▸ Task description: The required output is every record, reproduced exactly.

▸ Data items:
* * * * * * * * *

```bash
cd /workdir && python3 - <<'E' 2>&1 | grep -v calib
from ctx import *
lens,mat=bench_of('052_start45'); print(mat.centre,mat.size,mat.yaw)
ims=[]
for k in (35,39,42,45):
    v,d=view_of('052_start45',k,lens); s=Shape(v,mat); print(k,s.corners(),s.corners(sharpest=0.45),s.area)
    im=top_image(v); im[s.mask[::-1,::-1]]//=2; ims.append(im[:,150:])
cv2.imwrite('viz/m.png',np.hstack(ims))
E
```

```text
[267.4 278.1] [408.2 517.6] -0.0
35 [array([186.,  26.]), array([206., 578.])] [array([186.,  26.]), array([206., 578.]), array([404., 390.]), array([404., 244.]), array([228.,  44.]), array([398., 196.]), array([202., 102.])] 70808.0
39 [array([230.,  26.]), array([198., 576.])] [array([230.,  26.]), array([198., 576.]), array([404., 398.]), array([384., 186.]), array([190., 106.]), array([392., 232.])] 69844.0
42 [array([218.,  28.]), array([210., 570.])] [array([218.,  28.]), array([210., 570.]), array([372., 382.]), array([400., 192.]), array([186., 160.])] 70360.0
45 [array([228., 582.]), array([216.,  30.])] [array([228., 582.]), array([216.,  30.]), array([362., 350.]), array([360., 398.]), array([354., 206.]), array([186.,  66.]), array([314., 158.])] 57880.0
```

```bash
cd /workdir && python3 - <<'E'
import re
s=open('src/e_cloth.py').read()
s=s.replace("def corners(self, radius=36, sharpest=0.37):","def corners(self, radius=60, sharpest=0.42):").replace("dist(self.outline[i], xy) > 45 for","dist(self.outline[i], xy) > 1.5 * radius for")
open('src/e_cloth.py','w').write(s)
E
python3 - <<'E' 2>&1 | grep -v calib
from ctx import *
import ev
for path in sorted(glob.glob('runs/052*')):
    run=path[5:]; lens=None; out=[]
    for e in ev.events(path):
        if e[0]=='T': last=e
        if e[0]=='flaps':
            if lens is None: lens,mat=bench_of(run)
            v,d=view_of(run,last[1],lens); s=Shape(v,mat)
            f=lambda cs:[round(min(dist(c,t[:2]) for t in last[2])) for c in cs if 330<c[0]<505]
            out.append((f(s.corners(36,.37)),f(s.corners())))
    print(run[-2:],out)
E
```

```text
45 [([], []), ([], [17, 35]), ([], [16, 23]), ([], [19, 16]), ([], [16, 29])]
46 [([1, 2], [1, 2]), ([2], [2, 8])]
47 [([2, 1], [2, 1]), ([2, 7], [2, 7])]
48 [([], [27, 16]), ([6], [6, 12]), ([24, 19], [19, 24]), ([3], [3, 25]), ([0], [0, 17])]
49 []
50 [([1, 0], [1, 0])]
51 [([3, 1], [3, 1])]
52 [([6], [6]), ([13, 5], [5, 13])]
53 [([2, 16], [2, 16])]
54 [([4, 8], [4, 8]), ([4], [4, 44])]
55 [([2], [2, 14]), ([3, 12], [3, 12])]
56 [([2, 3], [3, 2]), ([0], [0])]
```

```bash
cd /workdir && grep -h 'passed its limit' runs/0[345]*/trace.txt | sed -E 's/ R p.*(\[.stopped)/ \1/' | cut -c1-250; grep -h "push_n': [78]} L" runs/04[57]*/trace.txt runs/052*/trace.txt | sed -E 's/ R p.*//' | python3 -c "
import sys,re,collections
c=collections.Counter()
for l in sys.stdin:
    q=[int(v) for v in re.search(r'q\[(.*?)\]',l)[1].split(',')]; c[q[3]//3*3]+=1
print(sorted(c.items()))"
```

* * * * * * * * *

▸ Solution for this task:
```bash
cd /workdir && python3 - <<'E' 2>&1 | grep -v calib
from ctx import *
lens,mat=bench_of('052_start45'); print(mat.centre,mat.size,mat.yaw)
ims=[]
for k in (35,39,42,45):
    v,d=view_of('052_start45',k,lens); s=Shape(v,mat); print(k,s.corners(),s.corners(sharpest=0.45),s.area)
    im=top_image(v); im[s.mask[::-1,::-1]]//=2; ims.append(im[:,150:])
cv2.imwrite('viz/m.png',np.hstack(ims))
E
```

```text
[267.4 278.1] [408.2 517.6] -0.0
35 [array([186.,  26.]), array([206., 578.])] [array([186.,  26.]), array([206., 578.]), array([404., 390.]), array([404., 244.]), array([228.,  44.]), array([398., 196.]), array([202., 102.])] 70808.0
39 [array([230.,  26.]), array([198., 576.])] [array([230.,  26.]), array([198., 576.]), array([404., 398.]), array([384., 186.]), array([190., 106.]), array([392., 232.])] 69844.0
42 [array([218.,  28.]), array([210., 570.])] [array([218.,  28.]), array([210., 570.]), array([372., 382.]), array([400., 192.]), array([186., 160.])] 70360.0
45 [array([228., 582.]), array([216.,  30.])] [array([228., 582.]), array([216.,  30.]), array([362., 350.]), array([360., 398.]), array([354., 206.]), array([186.,  66.]), array([314., 158.])] 57880.0
```

```bash
cd /workdir && python3 - <<'E'
import re
s=open('src/e_cloth.py').read()
s=s.replace("def corners(self, radius=36, sharpest=0.37):","def corners(self, radius=60, sharpest=0.42):").replace("dist(self.outline[i], xy) > 45 for","dist(self.outline[i], xy) > 1.5 * radius for")
open('src/e_cloth.py','w').write(s)
E
python3 - <<'E' 2>&1 | grep -v calib
from ctx import *
import ev
for path in sorted(glob.glob('runs/052*')):
    run=path[5:]; lens=None; out=[]
    for e in ev.events(path):
        if e[0]=='T': last=e
        if e[0]=='flaps':
            if lens is None: lens,mat=bench_of(run)
            v,d=view_of(run,last[1],lens); s=Shape(v,mat)
            f=lambda cs:[round(min(dist(c,t[:2]) for t in last[2])) for c in cs if 330<c[0]<505]
            out.append((f(s.corners(36,.37)),f(s.corners())))
    print(run[-2:],out)
E
```

```text
45 [([], []), ([], [17, 35]), ([], [16, 23]), ([], [19, 16]), ([], [16, 29])]
46 [([1, 2], [1, 2]), ([2], [2, 8])]
47 [([2, 1], [2, 1]), ([2, 7], [2, 7])]
48 [([], [27, 16]), ([6], [6, 12]), ([24, 19], [19, 24]), ([3], [3, 25]), ([0], [0, 17])]
49 []
50 [([1, 0], [1, 0])]
51 [([3, 1], [3, 1])]
52 [([6], [6]), ([13, 5], [5, 13])]
53 [([2, 16], [2, 16])]
54 [([4, 8], [4, 8]), ([4], [4, 44])]
55 [([2], [2, 14]), ([3, 12], [3, 12])]
56 [([2, 3], [3, 2]), ([0], [0])]
```

```bash
cd /workdir && grep -h 'passed its limit' runs/0[345]*/trace.txt | sed -E 's/ R p.*(\[.stopped)/ \1/' | cut -c1-250; grep -h "push_n': [78]} L" runs/04[57]*/trace.txt runs/052*/trace.txt | sed -E 's/ R p.*//' | python3 -c "
import sys,re,collections
c=collections.Counter()
for l in sys.stdin:
    q=[int(v) for v in re.search(r'q\[(.*?)\]',l)[1].split(',')]; c[q[3]//3*3]+=1
print(sorted(c.items()))"
```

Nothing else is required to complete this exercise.